Fathoms: The World in the Whale | Rebecca Giggs #AWW


Fathoms: The World in the Whale was a recent binge read. 

The weather had turned suddenly cold and it was bleak outside. Curling up on the lounge with a throw rug and a good book was the only logical response. Rebecca Giggs was the perfect companion for such a session - engaging, personable and extremely thorough. Her writing was a bright spark, a little bit of magic and poetry on a dull day. Full of the wonder and majesty of the natural world, and the world of the whale in particular. Sadly, it was also a tale of destruction, as her research led her down a rabbit hole of death, illness, pollution and environmental degradation. 

Told as narrative non-fiction, Giggs was on a personal mission to understand why whales beach themselves. She shares her journey - all the discoveries, the joys and the heartaches - to show us and to remind us how interconnected every living thing is on this planet we all inhabit. 

This is the kind of non-fiction I love. It's intimate, yet scientific; it's lyrical and philosophical; it's passionate and reasonable. I learnt a lot and have been left with a lot to ponder. Giggs is not able to answer all the questions she poses. This is not a flaw in the book, it's simply a sign that we lack sufficient evidence and knowledge to fully understand another organism. 

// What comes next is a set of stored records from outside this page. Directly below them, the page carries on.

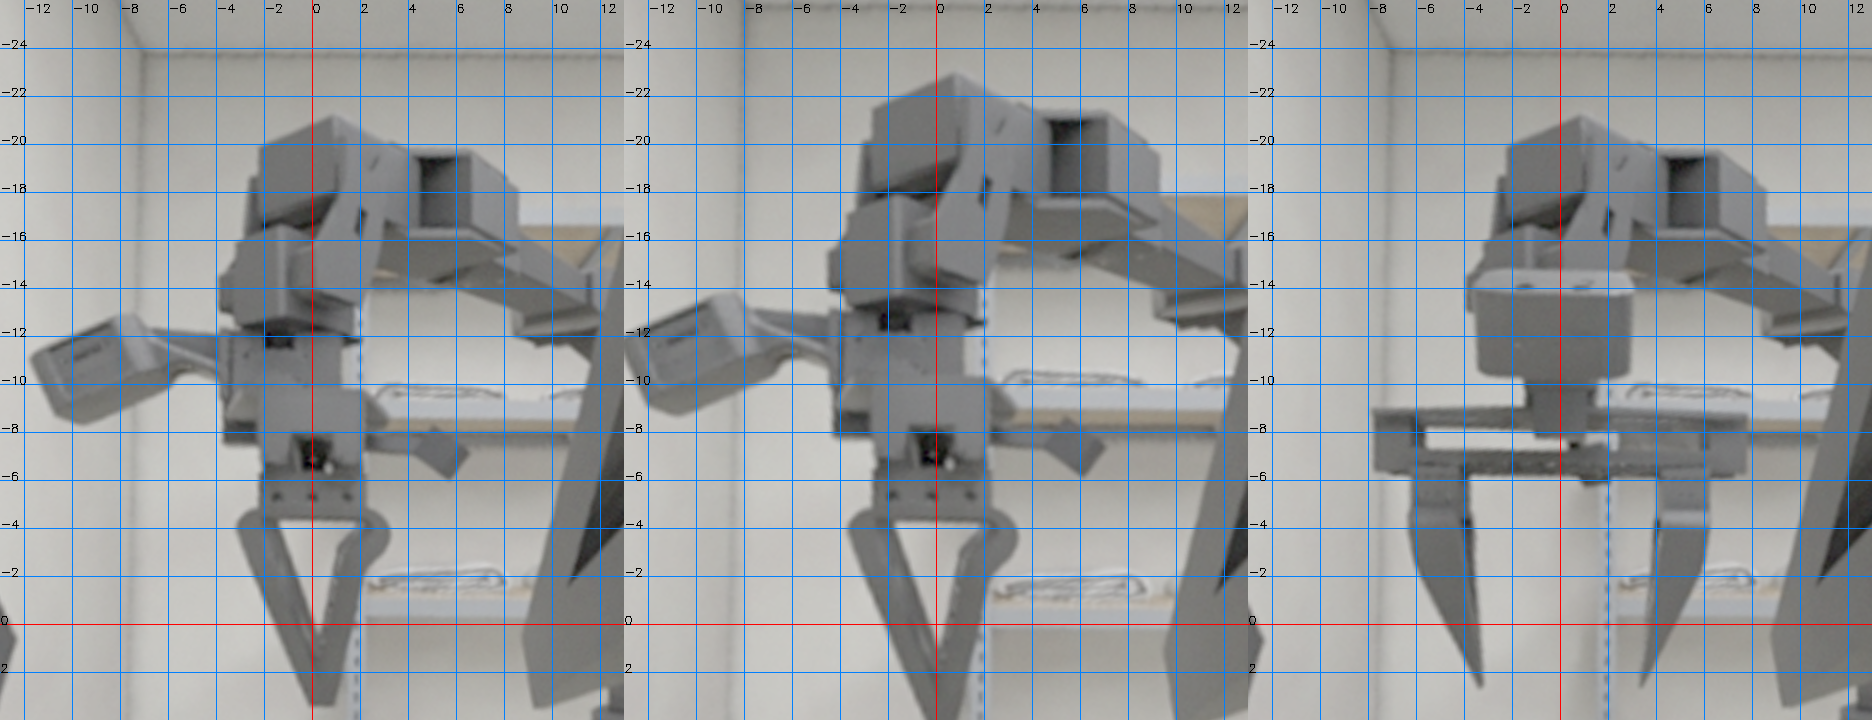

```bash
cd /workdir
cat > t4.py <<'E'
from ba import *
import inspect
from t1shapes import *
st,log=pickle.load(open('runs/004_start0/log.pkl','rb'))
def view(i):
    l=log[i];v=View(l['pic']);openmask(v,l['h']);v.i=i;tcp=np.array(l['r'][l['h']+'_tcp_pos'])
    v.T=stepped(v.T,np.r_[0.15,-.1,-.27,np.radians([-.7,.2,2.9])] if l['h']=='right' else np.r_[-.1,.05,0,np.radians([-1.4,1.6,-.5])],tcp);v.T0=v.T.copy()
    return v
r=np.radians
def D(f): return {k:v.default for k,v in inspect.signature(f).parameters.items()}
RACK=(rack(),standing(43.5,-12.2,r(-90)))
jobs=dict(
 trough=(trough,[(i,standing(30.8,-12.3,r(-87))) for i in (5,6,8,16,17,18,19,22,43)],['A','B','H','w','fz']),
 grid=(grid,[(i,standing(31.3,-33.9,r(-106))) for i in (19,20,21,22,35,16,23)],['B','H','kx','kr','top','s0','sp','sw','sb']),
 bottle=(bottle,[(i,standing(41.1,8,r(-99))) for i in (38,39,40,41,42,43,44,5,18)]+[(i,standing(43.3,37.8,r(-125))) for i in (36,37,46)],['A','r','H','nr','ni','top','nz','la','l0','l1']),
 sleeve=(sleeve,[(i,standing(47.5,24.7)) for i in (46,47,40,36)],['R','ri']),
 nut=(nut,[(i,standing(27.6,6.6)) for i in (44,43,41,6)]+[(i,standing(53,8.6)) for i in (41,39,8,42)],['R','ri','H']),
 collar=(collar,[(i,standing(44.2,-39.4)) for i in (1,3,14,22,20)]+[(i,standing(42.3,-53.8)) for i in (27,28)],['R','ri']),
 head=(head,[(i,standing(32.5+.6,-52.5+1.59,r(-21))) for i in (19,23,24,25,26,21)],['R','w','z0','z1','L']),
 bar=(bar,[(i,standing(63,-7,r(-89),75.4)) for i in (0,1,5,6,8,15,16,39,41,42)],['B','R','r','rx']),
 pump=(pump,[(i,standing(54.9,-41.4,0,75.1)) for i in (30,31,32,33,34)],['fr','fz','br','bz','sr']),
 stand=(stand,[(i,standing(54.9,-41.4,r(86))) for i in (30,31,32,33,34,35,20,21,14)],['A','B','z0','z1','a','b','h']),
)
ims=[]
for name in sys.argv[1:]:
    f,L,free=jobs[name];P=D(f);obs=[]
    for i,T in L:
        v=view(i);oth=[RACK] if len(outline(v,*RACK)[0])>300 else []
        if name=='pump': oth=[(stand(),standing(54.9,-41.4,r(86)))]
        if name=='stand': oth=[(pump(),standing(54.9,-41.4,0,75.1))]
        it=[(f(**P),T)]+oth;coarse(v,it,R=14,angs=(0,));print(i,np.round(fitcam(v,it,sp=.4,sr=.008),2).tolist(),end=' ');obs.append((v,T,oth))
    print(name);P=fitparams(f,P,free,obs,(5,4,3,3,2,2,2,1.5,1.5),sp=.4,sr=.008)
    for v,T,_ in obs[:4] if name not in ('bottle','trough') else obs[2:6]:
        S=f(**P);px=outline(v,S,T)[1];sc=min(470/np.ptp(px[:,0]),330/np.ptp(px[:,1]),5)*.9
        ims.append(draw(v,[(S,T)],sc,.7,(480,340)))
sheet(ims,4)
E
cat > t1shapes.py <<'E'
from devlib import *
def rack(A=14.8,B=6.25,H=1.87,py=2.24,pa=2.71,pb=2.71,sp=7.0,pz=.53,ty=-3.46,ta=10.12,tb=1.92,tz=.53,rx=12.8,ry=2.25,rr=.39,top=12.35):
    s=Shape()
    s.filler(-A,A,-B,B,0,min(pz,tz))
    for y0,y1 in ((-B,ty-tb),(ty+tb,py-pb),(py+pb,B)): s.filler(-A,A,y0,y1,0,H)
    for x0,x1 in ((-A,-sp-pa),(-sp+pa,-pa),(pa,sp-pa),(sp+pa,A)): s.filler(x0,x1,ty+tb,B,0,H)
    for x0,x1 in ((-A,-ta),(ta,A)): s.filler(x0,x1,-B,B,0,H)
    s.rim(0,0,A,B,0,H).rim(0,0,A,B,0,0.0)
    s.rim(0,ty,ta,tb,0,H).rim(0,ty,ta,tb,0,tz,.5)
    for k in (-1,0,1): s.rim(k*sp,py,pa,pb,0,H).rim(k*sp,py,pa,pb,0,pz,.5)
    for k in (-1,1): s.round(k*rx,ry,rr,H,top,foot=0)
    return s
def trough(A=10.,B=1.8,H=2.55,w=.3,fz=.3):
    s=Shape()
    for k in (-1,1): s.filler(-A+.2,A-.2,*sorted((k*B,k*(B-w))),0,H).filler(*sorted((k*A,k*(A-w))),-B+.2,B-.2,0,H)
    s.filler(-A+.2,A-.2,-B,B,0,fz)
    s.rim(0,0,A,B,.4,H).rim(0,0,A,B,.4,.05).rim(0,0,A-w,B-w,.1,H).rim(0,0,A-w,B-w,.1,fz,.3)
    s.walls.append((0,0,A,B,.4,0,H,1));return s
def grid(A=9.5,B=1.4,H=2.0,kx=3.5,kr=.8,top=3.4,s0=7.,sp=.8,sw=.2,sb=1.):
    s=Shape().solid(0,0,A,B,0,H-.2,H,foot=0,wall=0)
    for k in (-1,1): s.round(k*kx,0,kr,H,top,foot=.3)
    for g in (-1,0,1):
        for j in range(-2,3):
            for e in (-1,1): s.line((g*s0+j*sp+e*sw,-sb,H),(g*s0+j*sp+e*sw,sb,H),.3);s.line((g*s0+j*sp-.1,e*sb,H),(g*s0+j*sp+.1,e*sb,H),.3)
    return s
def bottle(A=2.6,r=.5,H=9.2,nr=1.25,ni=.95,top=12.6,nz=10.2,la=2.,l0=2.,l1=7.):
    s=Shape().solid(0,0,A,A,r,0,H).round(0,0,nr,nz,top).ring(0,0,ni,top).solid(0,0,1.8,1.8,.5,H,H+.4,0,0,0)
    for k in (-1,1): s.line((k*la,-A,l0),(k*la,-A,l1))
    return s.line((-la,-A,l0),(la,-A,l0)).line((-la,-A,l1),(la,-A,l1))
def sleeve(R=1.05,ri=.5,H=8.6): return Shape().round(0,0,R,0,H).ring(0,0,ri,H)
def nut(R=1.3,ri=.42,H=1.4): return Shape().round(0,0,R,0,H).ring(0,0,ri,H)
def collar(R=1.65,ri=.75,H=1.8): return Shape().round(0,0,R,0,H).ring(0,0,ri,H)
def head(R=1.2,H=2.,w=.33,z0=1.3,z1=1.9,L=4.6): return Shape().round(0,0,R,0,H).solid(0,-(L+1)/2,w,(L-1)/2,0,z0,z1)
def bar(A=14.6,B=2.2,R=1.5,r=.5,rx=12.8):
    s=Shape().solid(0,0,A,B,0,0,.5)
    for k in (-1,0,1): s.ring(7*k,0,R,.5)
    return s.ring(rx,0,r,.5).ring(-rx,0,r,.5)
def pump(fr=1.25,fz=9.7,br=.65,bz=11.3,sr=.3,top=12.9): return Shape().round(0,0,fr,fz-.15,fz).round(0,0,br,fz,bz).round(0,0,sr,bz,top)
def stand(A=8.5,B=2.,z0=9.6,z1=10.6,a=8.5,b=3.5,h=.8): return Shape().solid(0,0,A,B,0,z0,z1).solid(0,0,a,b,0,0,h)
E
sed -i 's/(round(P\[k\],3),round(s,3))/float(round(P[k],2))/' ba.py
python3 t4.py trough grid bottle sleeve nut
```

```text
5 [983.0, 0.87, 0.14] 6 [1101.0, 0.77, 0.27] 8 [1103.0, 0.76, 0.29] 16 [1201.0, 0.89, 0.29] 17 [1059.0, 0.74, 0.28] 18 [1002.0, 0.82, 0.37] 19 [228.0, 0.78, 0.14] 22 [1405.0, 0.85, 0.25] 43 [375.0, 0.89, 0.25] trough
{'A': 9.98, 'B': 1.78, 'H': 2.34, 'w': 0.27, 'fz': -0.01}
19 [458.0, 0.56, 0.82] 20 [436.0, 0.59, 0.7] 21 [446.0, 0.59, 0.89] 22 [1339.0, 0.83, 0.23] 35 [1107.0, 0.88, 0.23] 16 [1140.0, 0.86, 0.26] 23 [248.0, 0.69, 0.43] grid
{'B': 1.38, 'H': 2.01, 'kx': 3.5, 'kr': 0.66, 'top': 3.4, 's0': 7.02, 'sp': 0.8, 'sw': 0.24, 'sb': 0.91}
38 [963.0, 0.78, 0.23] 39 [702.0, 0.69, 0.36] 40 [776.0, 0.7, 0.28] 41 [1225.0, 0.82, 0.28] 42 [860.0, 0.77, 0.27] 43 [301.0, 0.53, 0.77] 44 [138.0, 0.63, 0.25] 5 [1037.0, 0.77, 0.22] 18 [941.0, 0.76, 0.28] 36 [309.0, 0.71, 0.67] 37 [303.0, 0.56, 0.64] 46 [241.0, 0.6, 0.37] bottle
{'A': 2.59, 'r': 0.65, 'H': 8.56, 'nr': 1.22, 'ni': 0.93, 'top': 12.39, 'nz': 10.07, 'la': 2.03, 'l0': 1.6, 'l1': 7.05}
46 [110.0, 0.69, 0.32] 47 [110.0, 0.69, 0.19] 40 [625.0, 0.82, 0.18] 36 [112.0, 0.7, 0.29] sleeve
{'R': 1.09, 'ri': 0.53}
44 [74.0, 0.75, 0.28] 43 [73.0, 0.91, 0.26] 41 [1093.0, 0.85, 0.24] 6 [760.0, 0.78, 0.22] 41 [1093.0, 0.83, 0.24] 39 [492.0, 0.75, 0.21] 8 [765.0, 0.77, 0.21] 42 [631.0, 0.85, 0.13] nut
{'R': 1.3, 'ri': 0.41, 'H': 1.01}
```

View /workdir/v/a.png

Below are my notes for future reference. I urge you to read it for yourself though. You can thank me later.
  • Why do whales beach themselves?
    • Natural phenomena
      • sick?
      • the weakest in the pod? Natural selection?
    • Conspiracy theories
      • shooting stars, comets & meterorites?
      • Naval operations & military sonar that frightens the whales
      • "the assumption that deeper streams of logic undercut the frail authority of science."
  • Why have whales started eating the wrong things?
    • plastic, debris
    • heavy metals, pesticides, fertilisers, PCB's
    • "Estuarine beluga in Canada had been discovered to be so noxious that their carcasses were classed as toxic waste for disposal."
  • whalefall
    • when a whale expires mid-ocean and eventually sinks & decomposes on the descent, eaten & nibbled on by birds, fish, crabs & sharks (consuming the toxic chemicals in the whales blubber and body).
    • "it is as though the whale were a pinata cracked open, flinging bright treasures"
    • "over 200 different species can occupy the frame of one whale carcass."
    • "the death of a whale proves meaningful to a vibrant host of dependent creatures, even as it may look senseless from the shore
  • what happens when we "pollute not just places, but organisms"?
  • petroglyphs "capturing the likeness of another creature implies an imaginative or emotional relationship that exceeds the exigencies of survival"
Helen McGrath | Whale petroglyph Yerroulbine/Balls Head, Sydney
    • "a petroglyph denoted an intention to generate, or invite change. A petroglyph spoke to the future."
    • "Shallow, and growing ever shallower as a result of erosion, a time will come when the whale will lift out of the rock completely. Lichens stipple its head."
  • defaunation "the loss of a place's absolute animalness...a depletion of abundance"
    • what are the effects of "reducing animal populations - for those animals, their ecosystems, and the cultures that are nourished by them."
    • "One underrepresented truth of the world: things that have been removed from the past exert the pressure on the present moment, just as much as the things that persist."
  • whale ecotourism industry "we've come to see what we've saved."
    • "to contemplate our own species' capacity for temperance. Each cetacean is an evidentiary exhibit of both human care and the resilience of wilderness."
  • John Berger (1977) Why Look at Animals?
    • "People, confronted by other species, typically reactivate their self-awareness and superiority. They remember that they are, on a fundamental level, a different kind of animal from the animal they are looking at."
  • Augenblick "the feeling of a second as measured by a slow eye-blink"
  • Cute aggression "a violent impulse towards pictures of adorable animals."
  • Chapter: Kitsch Interior - interspersed with examples of specific whales and what was discovered in their stomachs after they died (tracksuit pants, golf balls, surgical gloves, a plastic bucket, a car engine cover, synthetic netting, shredded balloons, dvd case, disposable cigarette lighters, rice sacks).
  • "The existence of parasites makes evident the porousness, the uncontained qualities, of life; these things that move under the traction of their own will, into and out of, and across all animals."
    • "These creatures are not knowable...the parasite also inched me towards thinking of animals themselves as environments, and nature as a process....They are the shapeshifters of our Earth, blurring the edges, kicking the insides out." Something we've all been reminded of this year as a virus, another unknowable creature, shapeshifted from one animal to another and kicked us from the inside out.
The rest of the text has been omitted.